Ce matin, dans mon journal local...

Un petit entrepreneur genevois avait 150 000 francs à la Banque Cantonale de
Genève (BCGE). Sur la base d’un faux ordre de virement, la banque lui en a fait perdre 125 000. César Anzi, 60 ans, se bat depuis plus d’un an pour que l’établissement admette son erreur et lui rende cette somme. En vain. La banque ne se reconnaît aucune responsabilité dans cette affaire et nous fait savoir par l’intermédiaire de son porte-parole, Olivier Schaerrer, qu’elle ne fera pas de commentaire.
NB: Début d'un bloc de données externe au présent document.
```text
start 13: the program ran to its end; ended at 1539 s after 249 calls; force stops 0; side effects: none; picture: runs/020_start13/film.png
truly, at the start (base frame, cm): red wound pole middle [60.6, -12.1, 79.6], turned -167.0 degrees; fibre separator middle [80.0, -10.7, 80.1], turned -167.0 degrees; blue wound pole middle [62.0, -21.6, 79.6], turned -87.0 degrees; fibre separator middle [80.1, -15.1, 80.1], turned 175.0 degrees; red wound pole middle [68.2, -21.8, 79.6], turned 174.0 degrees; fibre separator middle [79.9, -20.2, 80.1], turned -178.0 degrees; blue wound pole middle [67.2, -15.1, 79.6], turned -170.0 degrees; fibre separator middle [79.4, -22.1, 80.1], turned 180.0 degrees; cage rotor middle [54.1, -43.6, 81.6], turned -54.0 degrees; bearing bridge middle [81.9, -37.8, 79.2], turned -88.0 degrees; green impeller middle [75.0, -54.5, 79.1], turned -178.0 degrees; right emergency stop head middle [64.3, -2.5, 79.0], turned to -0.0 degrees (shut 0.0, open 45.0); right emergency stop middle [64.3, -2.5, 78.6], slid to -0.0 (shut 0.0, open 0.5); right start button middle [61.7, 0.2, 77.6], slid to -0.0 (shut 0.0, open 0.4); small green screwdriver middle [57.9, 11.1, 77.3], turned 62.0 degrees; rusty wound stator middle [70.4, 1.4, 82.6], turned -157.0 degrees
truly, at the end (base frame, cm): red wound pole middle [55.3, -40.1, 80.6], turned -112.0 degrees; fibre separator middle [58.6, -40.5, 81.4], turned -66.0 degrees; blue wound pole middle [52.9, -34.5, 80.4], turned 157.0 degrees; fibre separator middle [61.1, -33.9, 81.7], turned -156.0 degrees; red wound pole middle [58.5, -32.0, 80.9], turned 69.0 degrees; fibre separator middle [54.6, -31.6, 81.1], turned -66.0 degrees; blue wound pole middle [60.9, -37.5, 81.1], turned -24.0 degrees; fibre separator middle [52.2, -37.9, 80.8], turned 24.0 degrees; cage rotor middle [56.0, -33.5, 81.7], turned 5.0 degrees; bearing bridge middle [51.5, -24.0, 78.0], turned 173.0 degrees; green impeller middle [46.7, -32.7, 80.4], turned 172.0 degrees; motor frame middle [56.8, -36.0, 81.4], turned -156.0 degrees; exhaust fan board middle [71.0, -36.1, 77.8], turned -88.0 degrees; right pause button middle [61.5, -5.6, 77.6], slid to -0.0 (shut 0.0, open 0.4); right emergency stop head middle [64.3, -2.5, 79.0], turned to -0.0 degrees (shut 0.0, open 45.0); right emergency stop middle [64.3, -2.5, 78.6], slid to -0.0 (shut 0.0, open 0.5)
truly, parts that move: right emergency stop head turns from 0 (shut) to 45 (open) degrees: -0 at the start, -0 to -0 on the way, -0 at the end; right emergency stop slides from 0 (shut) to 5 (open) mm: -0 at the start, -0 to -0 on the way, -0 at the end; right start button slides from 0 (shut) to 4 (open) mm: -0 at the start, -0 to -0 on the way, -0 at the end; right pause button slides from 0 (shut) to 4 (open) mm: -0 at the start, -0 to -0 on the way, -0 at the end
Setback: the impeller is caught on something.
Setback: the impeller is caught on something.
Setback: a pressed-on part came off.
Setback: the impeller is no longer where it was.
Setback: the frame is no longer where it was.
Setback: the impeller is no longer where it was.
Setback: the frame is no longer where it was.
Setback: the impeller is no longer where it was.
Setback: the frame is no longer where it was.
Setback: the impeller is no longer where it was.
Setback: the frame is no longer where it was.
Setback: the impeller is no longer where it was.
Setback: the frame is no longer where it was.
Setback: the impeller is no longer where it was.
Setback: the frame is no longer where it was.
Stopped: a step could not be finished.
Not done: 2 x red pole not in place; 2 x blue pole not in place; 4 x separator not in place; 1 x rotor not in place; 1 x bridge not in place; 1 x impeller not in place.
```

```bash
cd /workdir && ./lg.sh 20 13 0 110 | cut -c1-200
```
César Anzi, lui, compte se battre jusqu’au Tribunal fédéral.
Le mystérieux homonymeLa
Tribune a déjà évoqué ce litige
(nos éditions du 8 décembre 2012) à un moment où une conciliation semblait possible. Entre-temps, l’enquête pénale menée par le Ministère public a donné des résultats qui semblent démontrer que l’établissement a vraiment été victime d’une entourloupe. Tout commence le 10 août 2011, lorsque la fille de César Anzi, qui travaille comme comptable dans la petite entreprise familiale de chauffage Ambrosio SA, se rend compte que 125 000 francs de leur compte à la
BCGE
ont été virés à la Kasikorn Bank de
Bangkok.
Personne n’avait donné d’ordre dans ce sens. Ses coups de fil affolés ont conduit la BCGE à prendre contact avec la Kasikorn Bank et à faire bloquer le compte en
Thaïlande. Mais 90 000 francs ont déjà été retirés. Comment une telle somme a-t-elle pu être virée du compte Ambrosio SA de la BCGE à un compte Ambrosio SA en
Thaïlande et la plus grande partie de l’argent empochée à
Bangkok le jour-même?
L’enquête n’est pas facile: «L’entraide avec la
Thaïlande n’est pas simple, indique le premier procureur Stéphane Grodecki, car la
Suisse ne dispose pas de traités avec ce pays.» Cet été pourtant, par l’intermédiaire d’une commission rogatoire, une partie du mystère a pu être éclaircie.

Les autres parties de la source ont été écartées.